The industry is currently witnessing a fundamental shift in how we interact with large language models. For the past few years, the primary interface has been the chat box—a digital void where users input text and receive information or drafts in return. However, the developer community is rapidly moving beyond this conversational paradigm toward agentic workflows. The goal is no longer just to have an AI that can tell you how to perform a task, but an AI that can actually open the necessary software, navigate the interface, and execute the task on your behalf.
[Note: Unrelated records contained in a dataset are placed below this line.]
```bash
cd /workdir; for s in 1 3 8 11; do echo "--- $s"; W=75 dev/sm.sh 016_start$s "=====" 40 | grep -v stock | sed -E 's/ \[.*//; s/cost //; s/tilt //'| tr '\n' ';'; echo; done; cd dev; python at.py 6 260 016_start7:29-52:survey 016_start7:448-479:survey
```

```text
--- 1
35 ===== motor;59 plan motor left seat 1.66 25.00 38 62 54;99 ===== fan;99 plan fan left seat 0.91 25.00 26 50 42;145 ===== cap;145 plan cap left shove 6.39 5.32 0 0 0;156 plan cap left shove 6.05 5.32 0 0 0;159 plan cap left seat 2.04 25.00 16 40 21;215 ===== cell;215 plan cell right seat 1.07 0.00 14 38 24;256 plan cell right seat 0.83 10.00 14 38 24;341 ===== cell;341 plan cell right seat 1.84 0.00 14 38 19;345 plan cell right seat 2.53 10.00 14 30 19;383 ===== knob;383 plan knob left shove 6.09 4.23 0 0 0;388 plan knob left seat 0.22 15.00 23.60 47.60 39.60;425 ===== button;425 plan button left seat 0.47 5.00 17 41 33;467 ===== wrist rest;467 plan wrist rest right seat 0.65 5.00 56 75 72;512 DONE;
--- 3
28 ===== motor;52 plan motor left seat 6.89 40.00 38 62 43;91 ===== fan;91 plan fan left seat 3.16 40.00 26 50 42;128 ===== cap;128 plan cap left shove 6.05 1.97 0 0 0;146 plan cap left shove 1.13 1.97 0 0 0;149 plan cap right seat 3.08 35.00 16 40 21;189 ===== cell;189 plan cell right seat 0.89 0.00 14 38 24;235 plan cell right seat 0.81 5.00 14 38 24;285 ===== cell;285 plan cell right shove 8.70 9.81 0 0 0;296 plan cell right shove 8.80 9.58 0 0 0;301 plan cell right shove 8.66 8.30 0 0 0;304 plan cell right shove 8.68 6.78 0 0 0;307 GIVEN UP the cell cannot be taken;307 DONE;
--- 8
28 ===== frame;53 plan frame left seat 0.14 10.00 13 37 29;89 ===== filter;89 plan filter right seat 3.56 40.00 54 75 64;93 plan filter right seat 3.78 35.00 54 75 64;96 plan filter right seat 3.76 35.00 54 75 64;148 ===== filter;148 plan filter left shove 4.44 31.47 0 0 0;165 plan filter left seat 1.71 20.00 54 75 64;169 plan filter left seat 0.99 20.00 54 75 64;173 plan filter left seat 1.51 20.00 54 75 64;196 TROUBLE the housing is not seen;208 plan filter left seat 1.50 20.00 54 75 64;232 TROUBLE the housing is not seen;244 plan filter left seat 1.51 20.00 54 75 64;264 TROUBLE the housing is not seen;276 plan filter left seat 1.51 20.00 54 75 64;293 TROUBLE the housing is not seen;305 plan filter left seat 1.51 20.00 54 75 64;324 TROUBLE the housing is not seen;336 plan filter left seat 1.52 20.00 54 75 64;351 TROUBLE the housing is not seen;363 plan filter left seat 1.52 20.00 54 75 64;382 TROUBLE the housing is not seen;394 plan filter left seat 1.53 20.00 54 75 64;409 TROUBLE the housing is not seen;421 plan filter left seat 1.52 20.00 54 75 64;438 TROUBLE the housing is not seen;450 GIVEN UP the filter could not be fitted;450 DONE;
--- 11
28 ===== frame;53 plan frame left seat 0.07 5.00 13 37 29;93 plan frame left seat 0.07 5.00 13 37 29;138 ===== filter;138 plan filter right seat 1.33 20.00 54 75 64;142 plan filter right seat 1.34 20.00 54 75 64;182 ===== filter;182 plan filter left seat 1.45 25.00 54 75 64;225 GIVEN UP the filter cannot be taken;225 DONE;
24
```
This transition from a passive information provider to an active system operator is the current frontier of AI development.

The Architecture of Native Action

Google has accelerated this transition by embedding computer use capabilities directly into Gemini 3.5 Flash. This functionality allows the model to perceive a screen, reason about the visual layout, and execute precise mouse and keyboard movements to interact with a system. Rather than relying on a narrow set of APIs, Gemini 3.5 Flash operates through a continuous loop of seeing, reasoning, and taking action. This enables the creation of custom agents that can navigate browsers, mobile interfaces, and desktop environments with a level of reliability previously reserved for hard-coded automation scripts.

This capability is available through the Gemini API and the Gemini Enterprise Agent Platform, specifically targeting high-complexity, long-horizon automation. Long-horizon tasks are those that require a sequence of multiple, interdependent steps to reach a goal, such as conducting a cross-platform audit or managing a multi-app software test. To demonstrate this, Google has shown Gemini 3.5 Flash analyzing the Gemini app itself, identifying its various features, and returning a categorized list. The model has also been deployed to review its own technical documentation to identify and flag web accessibility issues, proving that it can handle the nuanced visual and logical requirements of professional quality assurance workflows.

To maximize its utility, Gemini 3.5 Flash does not operate in a vacuum. It integrates these computer use abilities with its existing suite of built-in tools, including function calling—where the model generates the necessary arguments to trigger external tools—and grounding via Google Search and Maps. By combining visual system control with real-time external data, the model can bridge the gap between digital information and physical system execution.

From Specialized Tools to Native Integration

Until now, the ability to control a computer was treated as a specialized skill, provided by Google through a separate, dedicated model known as Gemini 2.5 computer use. This required developers to manage a fragmented workflow, often switching between a general-purpose reasoning model and a specialized control model to complete a single task. The shift to Gemini 3.5 Flash represents a move toward native integration, where the reasoning engine and the execution engine exist within the same neural architecture.

This consolidation solves a critical friction point in agent development. When a model is natively integrated, the latency associated with switching models is eliminated, and the coherence of the agent's reasoning is maintained throughout the entire operation. The model no longer needs to hand off a task to a secondary system; it simply decides that a computer action is the next logical step in its reasoning chain and executes it. This structural change transforms computer use from a peripheral feature into a core modality of the model.

However, giving an AI direct control over a keyboard and mouse introduces significant security risks, most notably prompt injection. In a live environment, an agent might encounter a malicious instruction hidden on a webpage that tells the AI to ignore its original directives and perform an unauthorized action, such as exfiltrating data. To counter this, Google has implemented targeted adversarial training within Gemini 3.5 Flash. This process involves exposing the model to specific attack patterns during training to harden its defenses against manipulation.

For enterprise deployments, Google provides a multi-layered defense-in-depth strategy. This includes two optional enterprise safeguards that allow organizations to strictly define the boundaries of the AI's behavior. Beyond the model's internal training, Google recommends a structural security stack consisting of secure sandboxing to isolate the agent's environment, human-in-the-loop checkpoints for critical decision-making, and rigorous access control. This ensures that while the agent has the power to operate the system, it does so within a controlled perimeter where human oversight remains the final authority.

The integration of system control into a lightweight, fast model like Gemini 3.5 Flash signals the end of the chatbot era and the beginning of the operator era.